Sora can generate 60-second videos based on text instructions, capable of creating complex scenes with multiple characters, specific types of movements, and precise details of themes and backgrounds. It can also create multiple shots within a single generated video, accurately retaining characters and visual styles.
OpenAI is teaching AI to understand and simulate the physical world of motion, aiming to train models to “help people solve problems that require real-world interaction.” However, Sora sometimes confuses left and right in spatial details and struggles to understand specific instances of cause and effect.

After the successful development of the popular chatbot ChatGPT, OpenAI continues to innovate in generative AI. On February 16th, OpenAI introduced a new AI model, Sora, which generates “realistic” and “imaginative” 60-second videos based on quick text prompts.
OpenAI states that Sora can generate videos up to 60 seconds long while maintaining visual quality and adhering to user prompts. Sora can create complex scenes with multiple characters, specific types of movements, and precise details of themes and backgrounds. The model deeply understands language, accurately grasping prompts to generate convincing characters. Sora can also create multiple shots within a single generated video, accurately preserving characters and visual styles.

“This model not only understands what users are asking for in the prompts but also understands how these things exist in the real world.” OpenAI is teaching artificial intelligence to understand and simulate the physical world of motion, aiming to train models to “help people solve problems that require real-world interaction.”
In addition to generating videos solely from text prompts, the model can also animate existing static images, accurately animating the content, or extend and fill in missing frames from existing videos.

However, Sora is still in development and has apparent “weaknesses,” particularly in spatial details where it confuses left and right, and it struggles to understand specific instances of cause and effect. For example, it might create a video where someone takes a bite of a cookie, but there are no bite marks on the cookie afterward.

In videos generated by Sora, animals or people may appear out of nowhere, particularly in scenes containing numerous entities. Additionally, Sora struggles to accurately describe events that occur over time, such as tracking specific camera trajectories.

Videos generated by Sora: A regular plastic chair is discovered in the desert, with people carefully digging and brushing off sand. In this example, Sora did not model the chair as a rigid object, resulting in inaccurate physical interactions.
In terms of model safety considerations, OpenAI plans to collaborate with an expert team to test the latest models, closely monitoring for errors, hate speech, and bias, among other factors. OpenAI also states that it is developing tools to detect misleading information, such as classifiers that can determine when a video was generated by Sora. Its text classifier can review and reject text input prompts that violate usage policies, such as extreme violence, sexual content, hate imagery, celebrity portraits, etc. “We have also developed robust image classifiers to review each frame of every generated video to help ensure that it complies with our usage policies before being displayed to users.”
OpenAI states that Sora will initially be provided to cybersecurity professors to assess the product’s harm or risks. Some visual artists, designers, and filmmakers will also gain access to Sora to collect feedback on how creative professionals use it.
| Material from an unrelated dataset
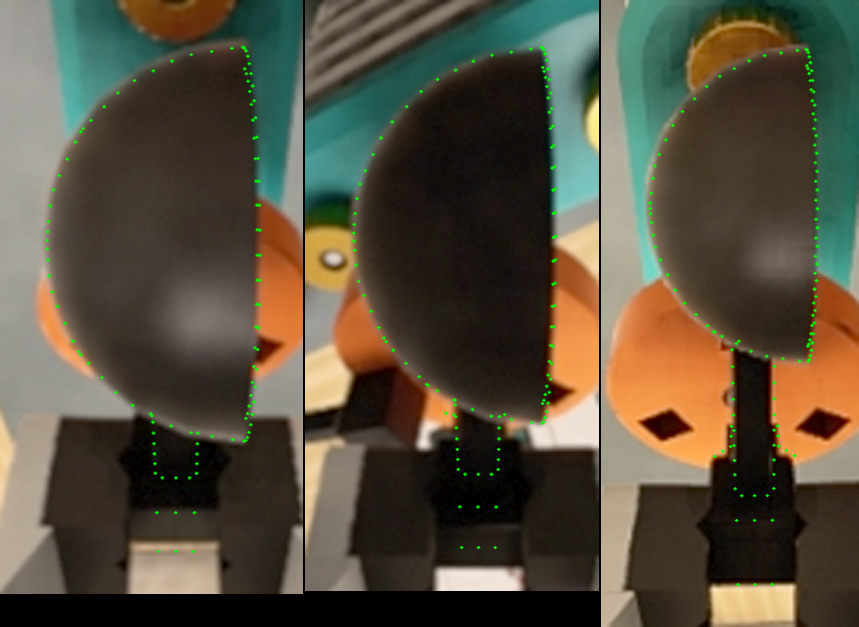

Reece Hayden, Senior Analyst at market research firm ABI Research, stated that while multimodal large models are not new, and models for text-to-video generation already exist, OpenAI’s claim that Sora stands out due to its length and accuracy. Hayden believes that such AI models could have a significant impact on the digital entertainment market, with new personalized content being disseminated across various channels. “A clear use case is television, creating short scenes to support storytelling.”